After the massive $11 million compensatory and $33 million punitive damage verdicts (later reduced to $25 million under Ohio tort reform caps) against it for defaming Gibson's Bakery and its owners, Oberlin College could have done some soul searching as to its own conduct in nearly destroying a 135-year-old family business. Indeed, the purpose of punitive damages under the law is to serve, among other things, to cause such introspection in the hope of preventing future similar wrongdoing. Yet Oberlin College did just the opposite.

In the Gibson's Bakery v. Oberlin College case, the Court has entered a Judgment (pdf.)(full embed at bottom of post) calculating the damages owed by the defendants after applying the statutory tort reform caps. The total amount (inclusive of compensatory and punitive damages) is: David R. Gibson $14,000,000; Allyn W. Gibson $6,500,000; Gibson Bros. Inc. $4,549,000. The total is $25,049,000.
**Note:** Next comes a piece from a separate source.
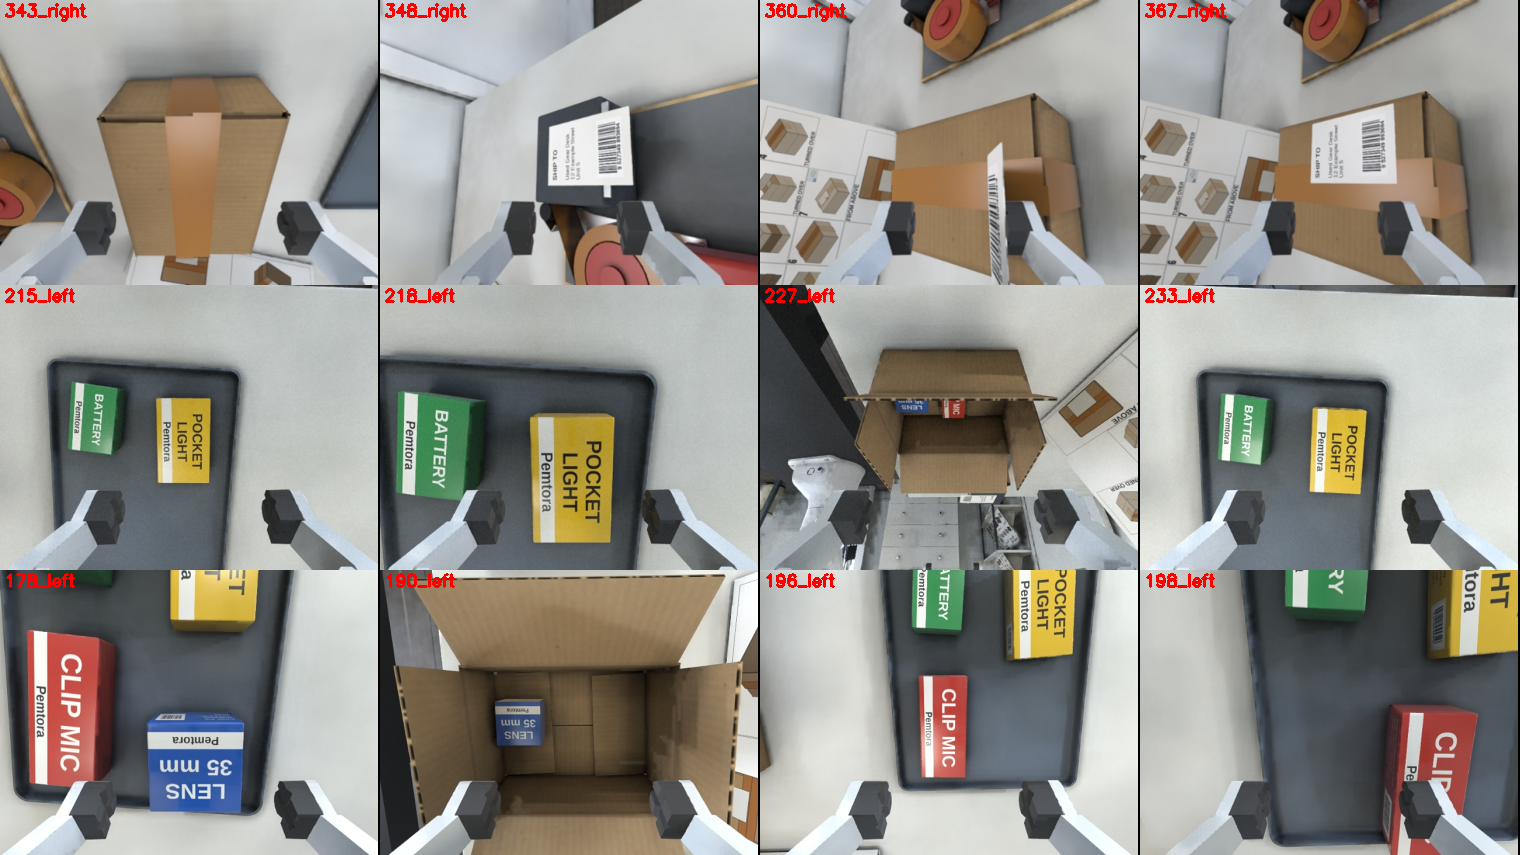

Oberlin College has been on a crisis management public relations campaign to create a narrative that it is the victim in the Gibson's Bakery case because it was held liable for student speech. In a series of scripted public statements, Oberlin College's president Carmen Twillie Ambar has asserted that "this is a First Amendment case about whether whether an institution can be held liable for the speech of its students. And the actions of its students. And I think it’s important whether you’re a progressive or a conservative." That is, as we have noted before, a false characterization of the case.